94% would make again
Chicken Curry Fries
featured in 10 Dishes With An Indian Twist
for 2 servings
- 1 chicken breast
- 1 teaspoon curry powder
- 1 tablespoon oil
- ¼ teaspoon pepper
- ¼ teaspoon salt
- 2 tablespoons oil
- 1 cup onion (150 g), diced
- 1 tablespoon grated ginger
- 2 cloves garlic, minced
- 1 cup tomato (200 g), diced
- 1 tablespoon curry powder
- ¼ teaspoon cayenne pepper
- 1 cup chicken stock (240 mL)
- ½ cup greek yogurt (120 g)
- 3 cups french fries (300 g)
- fresh cilantro, for garnish
Chicken Stock Cornstarch Slurry
- ½ cup chicken stock (120 mL)
- 1 tablespoon cornstarch
- Calories 1451
- Fat 76g
- Carbs 146g
- Fiber 15g
- Sugar 27g
- Protein 40g
Estimated values based on one serving size.

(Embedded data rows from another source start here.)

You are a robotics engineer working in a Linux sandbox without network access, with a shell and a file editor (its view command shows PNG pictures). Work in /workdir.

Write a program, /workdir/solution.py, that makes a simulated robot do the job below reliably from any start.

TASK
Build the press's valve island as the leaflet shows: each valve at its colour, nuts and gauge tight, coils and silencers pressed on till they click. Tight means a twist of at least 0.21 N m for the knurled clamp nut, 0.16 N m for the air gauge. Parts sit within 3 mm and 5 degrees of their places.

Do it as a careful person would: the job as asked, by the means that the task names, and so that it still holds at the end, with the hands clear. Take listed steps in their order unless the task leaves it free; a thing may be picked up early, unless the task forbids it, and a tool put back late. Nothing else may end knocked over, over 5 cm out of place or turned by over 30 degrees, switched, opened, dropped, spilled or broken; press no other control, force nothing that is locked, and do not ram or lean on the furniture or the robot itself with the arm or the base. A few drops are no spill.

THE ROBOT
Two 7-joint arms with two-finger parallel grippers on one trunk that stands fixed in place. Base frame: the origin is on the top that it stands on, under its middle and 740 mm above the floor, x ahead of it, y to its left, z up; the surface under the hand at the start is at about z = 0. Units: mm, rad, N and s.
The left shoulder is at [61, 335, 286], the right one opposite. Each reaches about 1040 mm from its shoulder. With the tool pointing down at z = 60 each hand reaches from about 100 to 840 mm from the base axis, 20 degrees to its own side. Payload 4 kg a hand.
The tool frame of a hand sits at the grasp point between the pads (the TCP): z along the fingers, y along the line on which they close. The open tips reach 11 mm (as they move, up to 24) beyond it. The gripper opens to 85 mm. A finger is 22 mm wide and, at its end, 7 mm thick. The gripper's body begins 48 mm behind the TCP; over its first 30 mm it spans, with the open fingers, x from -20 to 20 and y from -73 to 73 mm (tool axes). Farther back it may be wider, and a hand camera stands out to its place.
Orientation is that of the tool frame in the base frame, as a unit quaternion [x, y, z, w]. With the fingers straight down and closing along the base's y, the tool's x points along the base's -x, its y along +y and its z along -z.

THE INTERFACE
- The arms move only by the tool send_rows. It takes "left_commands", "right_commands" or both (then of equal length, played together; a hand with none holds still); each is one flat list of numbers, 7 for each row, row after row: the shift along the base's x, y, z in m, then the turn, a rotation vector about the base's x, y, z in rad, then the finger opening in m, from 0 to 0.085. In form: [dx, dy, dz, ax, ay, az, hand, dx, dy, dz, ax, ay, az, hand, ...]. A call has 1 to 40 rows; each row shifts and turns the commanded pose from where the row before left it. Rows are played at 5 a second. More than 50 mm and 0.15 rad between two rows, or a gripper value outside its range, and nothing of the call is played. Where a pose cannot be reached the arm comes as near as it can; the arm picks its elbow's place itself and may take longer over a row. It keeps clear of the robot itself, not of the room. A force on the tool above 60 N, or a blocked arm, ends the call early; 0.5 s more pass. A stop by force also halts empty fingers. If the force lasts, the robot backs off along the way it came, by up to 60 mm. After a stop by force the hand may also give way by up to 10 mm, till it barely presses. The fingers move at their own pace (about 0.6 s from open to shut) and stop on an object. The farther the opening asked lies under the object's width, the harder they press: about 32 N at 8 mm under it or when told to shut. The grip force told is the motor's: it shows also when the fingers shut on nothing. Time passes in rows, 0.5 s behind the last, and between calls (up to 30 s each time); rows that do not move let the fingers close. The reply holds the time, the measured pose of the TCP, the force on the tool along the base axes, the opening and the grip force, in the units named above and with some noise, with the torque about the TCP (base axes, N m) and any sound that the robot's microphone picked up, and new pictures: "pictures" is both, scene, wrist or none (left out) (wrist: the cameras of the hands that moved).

- Slice chicken breast into strips.
- Add the curry powder, oil, pepper, and salt to the prepared chicken. Rub in the dry ingredients and make sure the chicken is evenly coated.
- Heat oil in a skillet over medium heat.
- Add the chicken and cook until partially done. Remove from skillet and place in a clean bowl.
- Add onions, ginger, and garlic to skillet. Cook until the onions are translucent.
- Add the diced tomato, curry powder, cayenne pepper, and chicken stock.
- Return the partially cooked chicken. Stir and cook until chicken is done.
- Stir in the chicken stock cornstarch slurry. Cook until the curry has thickened.
- Turn off the heat and stir in the Greek yogurt.
- Preheat oven to 450°F (230°C), place french fries on baking sheet, bake for 18 minutes (either from scratch or frozen).
- Pour chicken curry over french fries, garnish with cilantro, as desired.